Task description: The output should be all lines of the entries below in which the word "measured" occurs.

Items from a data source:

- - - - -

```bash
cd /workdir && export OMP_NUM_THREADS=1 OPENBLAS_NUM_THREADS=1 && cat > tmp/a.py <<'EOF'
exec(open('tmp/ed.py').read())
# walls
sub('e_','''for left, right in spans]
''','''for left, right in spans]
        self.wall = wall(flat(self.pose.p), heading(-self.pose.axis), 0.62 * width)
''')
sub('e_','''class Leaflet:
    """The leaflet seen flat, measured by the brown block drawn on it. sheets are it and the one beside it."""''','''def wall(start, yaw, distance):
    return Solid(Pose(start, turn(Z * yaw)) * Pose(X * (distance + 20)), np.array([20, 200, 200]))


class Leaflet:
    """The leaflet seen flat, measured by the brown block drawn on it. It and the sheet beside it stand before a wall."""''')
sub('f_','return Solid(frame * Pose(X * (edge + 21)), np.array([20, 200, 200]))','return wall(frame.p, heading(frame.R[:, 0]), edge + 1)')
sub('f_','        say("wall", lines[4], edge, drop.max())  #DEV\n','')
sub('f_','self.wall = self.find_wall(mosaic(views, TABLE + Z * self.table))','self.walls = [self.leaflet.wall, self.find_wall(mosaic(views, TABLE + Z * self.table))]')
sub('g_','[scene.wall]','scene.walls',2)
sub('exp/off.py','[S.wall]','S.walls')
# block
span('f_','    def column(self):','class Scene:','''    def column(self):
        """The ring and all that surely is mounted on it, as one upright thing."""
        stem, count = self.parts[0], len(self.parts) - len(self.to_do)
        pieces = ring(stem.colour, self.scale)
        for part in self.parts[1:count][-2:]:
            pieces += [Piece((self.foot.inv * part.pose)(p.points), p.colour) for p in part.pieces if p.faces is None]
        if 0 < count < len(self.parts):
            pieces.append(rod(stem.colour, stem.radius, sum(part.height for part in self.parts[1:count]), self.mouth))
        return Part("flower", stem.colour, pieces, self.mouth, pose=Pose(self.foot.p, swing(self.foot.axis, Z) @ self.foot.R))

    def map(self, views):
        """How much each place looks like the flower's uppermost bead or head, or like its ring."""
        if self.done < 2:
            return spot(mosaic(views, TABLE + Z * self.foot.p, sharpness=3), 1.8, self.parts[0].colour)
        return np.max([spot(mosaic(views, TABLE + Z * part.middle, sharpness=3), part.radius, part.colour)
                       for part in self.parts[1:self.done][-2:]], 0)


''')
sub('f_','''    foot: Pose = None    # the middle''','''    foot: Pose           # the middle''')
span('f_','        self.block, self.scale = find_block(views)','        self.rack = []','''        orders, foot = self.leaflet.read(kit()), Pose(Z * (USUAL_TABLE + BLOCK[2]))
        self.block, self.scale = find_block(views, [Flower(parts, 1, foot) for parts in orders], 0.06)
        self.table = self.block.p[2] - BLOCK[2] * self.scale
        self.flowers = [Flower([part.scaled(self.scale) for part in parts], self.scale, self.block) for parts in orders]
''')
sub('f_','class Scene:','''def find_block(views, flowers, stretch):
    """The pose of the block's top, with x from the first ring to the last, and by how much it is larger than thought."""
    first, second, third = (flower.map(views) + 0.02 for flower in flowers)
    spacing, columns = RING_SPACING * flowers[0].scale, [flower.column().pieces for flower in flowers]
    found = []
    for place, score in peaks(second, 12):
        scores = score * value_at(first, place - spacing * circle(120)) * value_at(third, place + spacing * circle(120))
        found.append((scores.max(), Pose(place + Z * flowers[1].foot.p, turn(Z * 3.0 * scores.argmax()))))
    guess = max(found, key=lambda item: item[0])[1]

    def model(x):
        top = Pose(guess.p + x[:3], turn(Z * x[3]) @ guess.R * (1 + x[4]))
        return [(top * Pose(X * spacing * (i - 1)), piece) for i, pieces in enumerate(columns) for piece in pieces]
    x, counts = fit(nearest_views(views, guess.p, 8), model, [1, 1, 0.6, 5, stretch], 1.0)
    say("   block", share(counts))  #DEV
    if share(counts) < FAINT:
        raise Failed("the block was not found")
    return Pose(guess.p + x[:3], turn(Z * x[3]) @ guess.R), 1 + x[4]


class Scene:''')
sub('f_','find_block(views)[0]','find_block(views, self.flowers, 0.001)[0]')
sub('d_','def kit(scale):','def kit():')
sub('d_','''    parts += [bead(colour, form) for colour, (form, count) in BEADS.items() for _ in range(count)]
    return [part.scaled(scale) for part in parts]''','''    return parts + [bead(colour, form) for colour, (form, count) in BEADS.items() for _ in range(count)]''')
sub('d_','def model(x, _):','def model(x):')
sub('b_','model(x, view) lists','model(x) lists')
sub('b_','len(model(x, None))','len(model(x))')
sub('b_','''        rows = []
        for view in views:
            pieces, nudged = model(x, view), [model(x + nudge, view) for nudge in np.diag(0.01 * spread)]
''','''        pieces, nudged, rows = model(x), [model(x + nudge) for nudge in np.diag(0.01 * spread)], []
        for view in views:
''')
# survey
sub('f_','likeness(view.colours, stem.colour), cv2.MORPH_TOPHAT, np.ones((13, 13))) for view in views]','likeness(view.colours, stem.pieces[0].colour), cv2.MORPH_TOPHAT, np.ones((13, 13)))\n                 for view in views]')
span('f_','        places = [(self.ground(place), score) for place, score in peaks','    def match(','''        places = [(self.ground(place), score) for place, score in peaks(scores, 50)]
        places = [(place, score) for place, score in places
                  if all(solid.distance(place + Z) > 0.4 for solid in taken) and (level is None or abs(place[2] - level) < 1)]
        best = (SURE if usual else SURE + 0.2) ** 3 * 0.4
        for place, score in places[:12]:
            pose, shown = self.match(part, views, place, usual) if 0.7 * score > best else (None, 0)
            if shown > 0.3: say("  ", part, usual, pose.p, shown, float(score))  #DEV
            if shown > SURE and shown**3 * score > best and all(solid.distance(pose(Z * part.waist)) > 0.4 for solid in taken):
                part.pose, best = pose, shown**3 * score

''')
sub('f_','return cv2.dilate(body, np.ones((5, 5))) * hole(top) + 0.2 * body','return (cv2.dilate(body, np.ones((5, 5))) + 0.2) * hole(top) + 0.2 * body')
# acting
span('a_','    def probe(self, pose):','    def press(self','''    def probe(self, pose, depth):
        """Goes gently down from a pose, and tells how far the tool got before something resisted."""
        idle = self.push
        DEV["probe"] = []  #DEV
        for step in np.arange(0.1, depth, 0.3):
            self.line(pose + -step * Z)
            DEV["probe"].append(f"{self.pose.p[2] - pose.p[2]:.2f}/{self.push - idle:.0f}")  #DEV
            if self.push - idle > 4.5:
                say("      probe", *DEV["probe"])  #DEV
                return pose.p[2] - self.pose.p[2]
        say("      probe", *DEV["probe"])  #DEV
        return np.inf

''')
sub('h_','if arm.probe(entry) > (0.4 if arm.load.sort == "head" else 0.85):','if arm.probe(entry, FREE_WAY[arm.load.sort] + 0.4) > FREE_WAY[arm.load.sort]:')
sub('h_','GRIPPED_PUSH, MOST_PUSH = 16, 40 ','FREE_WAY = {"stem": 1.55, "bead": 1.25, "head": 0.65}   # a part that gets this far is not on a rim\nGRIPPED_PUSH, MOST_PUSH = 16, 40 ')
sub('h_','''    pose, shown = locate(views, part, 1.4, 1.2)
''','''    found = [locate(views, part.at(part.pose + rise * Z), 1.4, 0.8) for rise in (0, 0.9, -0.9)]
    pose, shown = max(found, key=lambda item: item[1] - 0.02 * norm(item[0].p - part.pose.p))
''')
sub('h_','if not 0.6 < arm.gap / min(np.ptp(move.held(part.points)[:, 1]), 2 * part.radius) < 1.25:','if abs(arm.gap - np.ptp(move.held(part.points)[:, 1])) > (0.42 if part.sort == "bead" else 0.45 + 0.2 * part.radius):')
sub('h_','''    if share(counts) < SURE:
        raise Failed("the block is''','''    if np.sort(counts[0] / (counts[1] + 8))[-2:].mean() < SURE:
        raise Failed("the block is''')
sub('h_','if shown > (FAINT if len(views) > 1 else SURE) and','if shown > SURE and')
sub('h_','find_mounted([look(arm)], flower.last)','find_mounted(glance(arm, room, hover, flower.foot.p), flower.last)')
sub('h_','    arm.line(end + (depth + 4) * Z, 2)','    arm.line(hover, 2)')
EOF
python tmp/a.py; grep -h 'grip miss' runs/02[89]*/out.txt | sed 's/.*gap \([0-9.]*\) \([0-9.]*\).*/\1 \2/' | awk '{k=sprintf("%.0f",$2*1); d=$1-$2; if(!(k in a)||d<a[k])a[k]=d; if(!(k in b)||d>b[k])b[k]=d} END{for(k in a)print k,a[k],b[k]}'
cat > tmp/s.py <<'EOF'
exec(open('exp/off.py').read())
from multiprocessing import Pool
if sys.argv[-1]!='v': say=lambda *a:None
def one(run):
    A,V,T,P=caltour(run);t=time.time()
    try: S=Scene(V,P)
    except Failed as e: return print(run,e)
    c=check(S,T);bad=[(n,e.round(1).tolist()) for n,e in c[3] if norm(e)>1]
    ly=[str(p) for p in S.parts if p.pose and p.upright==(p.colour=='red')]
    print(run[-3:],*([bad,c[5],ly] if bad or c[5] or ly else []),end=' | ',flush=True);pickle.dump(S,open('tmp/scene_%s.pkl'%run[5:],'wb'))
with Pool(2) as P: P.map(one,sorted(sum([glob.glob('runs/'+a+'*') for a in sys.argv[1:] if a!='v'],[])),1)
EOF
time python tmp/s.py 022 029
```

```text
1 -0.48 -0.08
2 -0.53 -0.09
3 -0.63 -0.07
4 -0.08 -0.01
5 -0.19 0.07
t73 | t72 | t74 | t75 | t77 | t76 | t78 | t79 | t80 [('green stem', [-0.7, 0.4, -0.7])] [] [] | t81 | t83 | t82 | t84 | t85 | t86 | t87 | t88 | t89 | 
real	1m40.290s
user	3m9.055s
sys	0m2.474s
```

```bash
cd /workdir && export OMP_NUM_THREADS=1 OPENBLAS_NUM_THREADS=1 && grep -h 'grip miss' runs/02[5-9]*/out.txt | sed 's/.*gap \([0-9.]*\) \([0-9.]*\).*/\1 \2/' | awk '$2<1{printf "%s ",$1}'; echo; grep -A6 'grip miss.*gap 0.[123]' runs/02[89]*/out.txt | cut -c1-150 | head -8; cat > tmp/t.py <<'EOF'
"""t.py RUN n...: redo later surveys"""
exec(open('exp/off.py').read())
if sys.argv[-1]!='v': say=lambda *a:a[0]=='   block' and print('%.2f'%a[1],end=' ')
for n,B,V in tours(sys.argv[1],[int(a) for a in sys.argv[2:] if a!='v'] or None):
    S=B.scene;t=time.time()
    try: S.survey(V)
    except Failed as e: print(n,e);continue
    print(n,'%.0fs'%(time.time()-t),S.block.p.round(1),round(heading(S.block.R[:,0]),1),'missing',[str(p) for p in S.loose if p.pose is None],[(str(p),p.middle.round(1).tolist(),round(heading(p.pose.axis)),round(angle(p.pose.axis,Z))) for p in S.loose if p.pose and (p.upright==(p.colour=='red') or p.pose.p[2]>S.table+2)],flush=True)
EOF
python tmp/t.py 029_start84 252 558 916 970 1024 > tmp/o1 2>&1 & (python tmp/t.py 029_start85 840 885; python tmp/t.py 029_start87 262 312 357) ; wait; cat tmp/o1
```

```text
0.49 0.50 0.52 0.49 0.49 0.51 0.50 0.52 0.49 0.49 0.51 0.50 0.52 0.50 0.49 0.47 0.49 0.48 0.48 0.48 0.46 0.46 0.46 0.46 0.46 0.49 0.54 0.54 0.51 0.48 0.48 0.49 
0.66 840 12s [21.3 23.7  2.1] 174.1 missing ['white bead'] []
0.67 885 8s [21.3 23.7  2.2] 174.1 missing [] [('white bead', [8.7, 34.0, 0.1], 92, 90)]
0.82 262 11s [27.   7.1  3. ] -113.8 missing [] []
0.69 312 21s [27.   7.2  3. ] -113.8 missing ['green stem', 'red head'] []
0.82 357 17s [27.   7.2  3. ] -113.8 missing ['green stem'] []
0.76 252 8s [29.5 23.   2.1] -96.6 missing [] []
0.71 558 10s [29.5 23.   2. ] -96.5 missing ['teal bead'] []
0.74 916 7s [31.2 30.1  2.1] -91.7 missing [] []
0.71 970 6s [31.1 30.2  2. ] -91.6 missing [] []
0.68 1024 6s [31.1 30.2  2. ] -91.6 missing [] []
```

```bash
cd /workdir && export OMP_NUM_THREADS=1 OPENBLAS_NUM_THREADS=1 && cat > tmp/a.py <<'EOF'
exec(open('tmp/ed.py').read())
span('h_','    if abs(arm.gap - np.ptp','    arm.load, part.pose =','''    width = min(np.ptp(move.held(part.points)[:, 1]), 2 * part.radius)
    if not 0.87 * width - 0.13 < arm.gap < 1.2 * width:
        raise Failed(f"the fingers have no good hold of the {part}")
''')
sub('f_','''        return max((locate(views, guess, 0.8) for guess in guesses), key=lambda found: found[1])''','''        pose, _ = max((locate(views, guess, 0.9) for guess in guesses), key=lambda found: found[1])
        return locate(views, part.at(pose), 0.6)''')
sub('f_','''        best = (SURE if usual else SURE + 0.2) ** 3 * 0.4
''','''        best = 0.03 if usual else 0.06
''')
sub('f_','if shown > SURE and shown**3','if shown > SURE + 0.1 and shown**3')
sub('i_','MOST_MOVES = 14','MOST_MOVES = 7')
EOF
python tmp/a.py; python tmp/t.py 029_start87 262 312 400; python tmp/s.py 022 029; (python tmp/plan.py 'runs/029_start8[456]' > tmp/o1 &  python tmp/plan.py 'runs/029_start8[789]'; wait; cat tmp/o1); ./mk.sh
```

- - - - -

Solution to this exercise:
    """The leaflet seen flat, measured by the brown block drawn on it. sheets are it and the one beside it."""''','''def wall(start, yaw, distance):
    """The leaflet seen flat, measured by the brown block drawn on it. It and the sheet beside it stand before a wall."""''')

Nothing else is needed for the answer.